Kings of Leon review, Can We Please Have Fun: The ‘Southern Strokes’ have dropped a lot of dead weight

A far cry from the beardy, beery bawling of previous years, ‘Can We Please Have Fun’ is surprisingly fresh and full of energy, says Helen Brown

Helen Brown
Friday 10 May 2024 06:00 BST
Having a ball: Kings of Leon in promotional photos for their new album
Having a ball: Kings of Leon in promotional photos for their new album (Press)

The soul doesn’t exactly leap at the prospect of a new Kings of Leon album. And the wheedling title, Can We Please Have Fun, didn’t spark hope either. I’ve caught a few sets by the “Southern Strokes” at a few festivals and been bored by the beardy, beery bawling and riffs that rev and spin without momentum, like tyres stuck in the mud.

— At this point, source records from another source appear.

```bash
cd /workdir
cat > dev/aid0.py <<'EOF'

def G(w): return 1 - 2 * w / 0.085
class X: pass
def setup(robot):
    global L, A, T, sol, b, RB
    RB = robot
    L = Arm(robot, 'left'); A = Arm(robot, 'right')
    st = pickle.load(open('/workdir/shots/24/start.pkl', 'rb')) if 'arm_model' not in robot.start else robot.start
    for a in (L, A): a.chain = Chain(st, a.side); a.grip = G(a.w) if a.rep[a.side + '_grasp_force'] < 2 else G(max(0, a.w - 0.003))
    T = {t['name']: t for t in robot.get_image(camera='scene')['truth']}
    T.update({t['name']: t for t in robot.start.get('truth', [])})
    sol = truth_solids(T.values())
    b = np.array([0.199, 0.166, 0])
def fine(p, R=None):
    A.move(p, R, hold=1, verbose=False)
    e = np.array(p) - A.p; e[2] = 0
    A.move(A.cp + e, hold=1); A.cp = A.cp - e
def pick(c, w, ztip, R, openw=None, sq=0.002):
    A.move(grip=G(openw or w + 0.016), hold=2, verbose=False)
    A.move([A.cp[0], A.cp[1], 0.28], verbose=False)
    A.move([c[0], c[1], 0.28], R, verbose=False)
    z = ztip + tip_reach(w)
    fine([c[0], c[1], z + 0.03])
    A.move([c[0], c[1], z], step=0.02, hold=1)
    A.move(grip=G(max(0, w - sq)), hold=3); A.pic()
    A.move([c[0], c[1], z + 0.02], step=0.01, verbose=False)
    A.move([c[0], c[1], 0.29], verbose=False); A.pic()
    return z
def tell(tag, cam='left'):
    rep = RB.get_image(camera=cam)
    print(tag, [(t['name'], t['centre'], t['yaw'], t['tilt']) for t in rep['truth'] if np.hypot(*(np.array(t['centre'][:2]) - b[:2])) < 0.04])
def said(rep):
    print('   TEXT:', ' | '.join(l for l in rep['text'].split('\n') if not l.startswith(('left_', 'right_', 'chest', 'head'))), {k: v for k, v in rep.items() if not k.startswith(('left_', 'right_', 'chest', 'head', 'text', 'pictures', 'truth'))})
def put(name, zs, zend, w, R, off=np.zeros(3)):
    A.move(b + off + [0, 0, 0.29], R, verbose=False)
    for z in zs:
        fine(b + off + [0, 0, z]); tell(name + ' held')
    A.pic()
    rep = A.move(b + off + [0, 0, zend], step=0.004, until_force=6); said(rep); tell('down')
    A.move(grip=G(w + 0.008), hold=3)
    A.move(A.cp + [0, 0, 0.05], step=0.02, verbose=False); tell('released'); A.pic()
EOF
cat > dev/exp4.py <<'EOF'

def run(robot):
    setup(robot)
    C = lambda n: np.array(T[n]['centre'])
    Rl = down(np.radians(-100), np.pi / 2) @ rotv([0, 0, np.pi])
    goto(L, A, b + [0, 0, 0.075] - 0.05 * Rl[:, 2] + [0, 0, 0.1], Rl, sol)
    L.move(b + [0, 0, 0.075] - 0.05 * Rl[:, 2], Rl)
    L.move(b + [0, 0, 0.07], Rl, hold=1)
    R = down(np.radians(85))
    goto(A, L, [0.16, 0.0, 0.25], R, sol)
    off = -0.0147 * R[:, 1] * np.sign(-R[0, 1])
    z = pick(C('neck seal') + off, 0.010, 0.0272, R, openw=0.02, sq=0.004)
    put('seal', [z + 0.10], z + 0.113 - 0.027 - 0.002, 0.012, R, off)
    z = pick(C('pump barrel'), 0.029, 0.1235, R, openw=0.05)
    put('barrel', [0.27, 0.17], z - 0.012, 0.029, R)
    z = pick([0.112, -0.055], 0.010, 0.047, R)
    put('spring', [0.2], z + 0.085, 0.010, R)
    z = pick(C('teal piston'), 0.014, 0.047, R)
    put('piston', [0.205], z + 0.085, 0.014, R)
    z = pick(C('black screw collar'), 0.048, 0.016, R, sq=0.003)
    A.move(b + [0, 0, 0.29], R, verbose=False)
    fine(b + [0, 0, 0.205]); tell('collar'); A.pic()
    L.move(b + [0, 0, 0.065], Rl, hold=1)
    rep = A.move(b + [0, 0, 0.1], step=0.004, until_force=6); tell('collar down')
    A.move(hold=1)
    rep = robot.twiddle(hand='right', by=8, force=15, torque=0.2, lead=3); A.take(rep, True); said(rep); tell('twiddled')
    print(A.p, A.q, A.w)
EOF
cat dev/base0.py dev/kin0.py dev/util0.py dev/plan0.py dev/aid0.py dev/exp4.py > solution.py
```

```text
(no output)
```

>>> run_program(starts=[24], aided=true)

They once gave me a second-hand laugh, when I passed a portaloo at V Festival and heard the man inside bawling “wooooa-ooh! My arse is on fiiiiii-re”. An experience that my friend John, who had been thrilled by a KoL gig in 2008, argues “pretty much sums up the band’s output since 2010”.

So it’s a happy surprise to find a fresh, shiny energy-driving CWPHF. The tunes are sparkier, tempos more varied and the sonic textures cheerier, as though the band were given a clean shave and a hot lemon-scented towel. So when frontman Caleb Followill asks on the spritely “Mustang” where you’re “a Mustang or a kitty?” it’s a lively challenge and not a slurred recrimination. It seems as though he wants to be both: powerful and playful.

In a recent interview with The Daily Telegraph, the three Followill brothers (who make up the band along with their cousin, Matt Followill) describe how the sudden death of their mother in 2021 brought them together and reignited their sense of purpose. Reading Julia Cameron’s 1992 book The Artist’s Way (also credited with inspiring Alicia Keys and Martin Scorsese) reminded them that creativity is supposed to be a pleasurable experience.

Fun and games: Album artwork for ‘Can We Please Have Fun’
Fun and games: Album artwork for ‘Can We Please Have Fun’ (Capitol Records via AP)

Hiring Kid Harpoon, best known for his work crafting the liquid retro sounds on albums by Harry Styles and Florence and the Machine, was another smart move. The Kid has a terrific knack for sharpening hooks and amping up the energy, without sacrificing the artist’s individuality.

Here, he helps the Followill clan reclaim the garage-door-rattling edge of 2004’s Aha Shake Heartbreak. The producer dials deeply into the twangy tension of “Ballerina Radio”, a dark, haunting tale of a lonely man eating from a can where Caleb acknowledges the masochism of tuning into the radio news. Harpoon’s ears also pick out the dry wood of Nathan’s drum sticks and the coiled metal in the vibrations of Jared’s bass on “Actual Daydream”. Space is given for a simple hook to breathe on “Split Screen”, a song which finds the band feeling for the edges of mid-life anxiety, clocking the “shadows”, “obligations”, “hyperventilations” and “revelations”. At times, Caleb sounds like Peter Gabriel.

There’s a rich, rubbery bounce to “Rainbow Ball” (which comes accessorised with a pretty string line); some funk-skip in the beat of “Nowhere to Run” and some buzzy punk distortion on “Nothing to Do”. The vibe does sludge out on “Hesitation Gen” where Caleb shouts over Matt’s squalling-by-numbers.

But they make up for it on the deliciously trippy closer, “Seen”, which drifts into strangely ambient synth territory at the three-minute mark. As a spooky little keyboard refrain plays out, you get the impression that the Nashville band have been set adrift in zero gravity. They really have dropped a lot of dead weight. What a relief!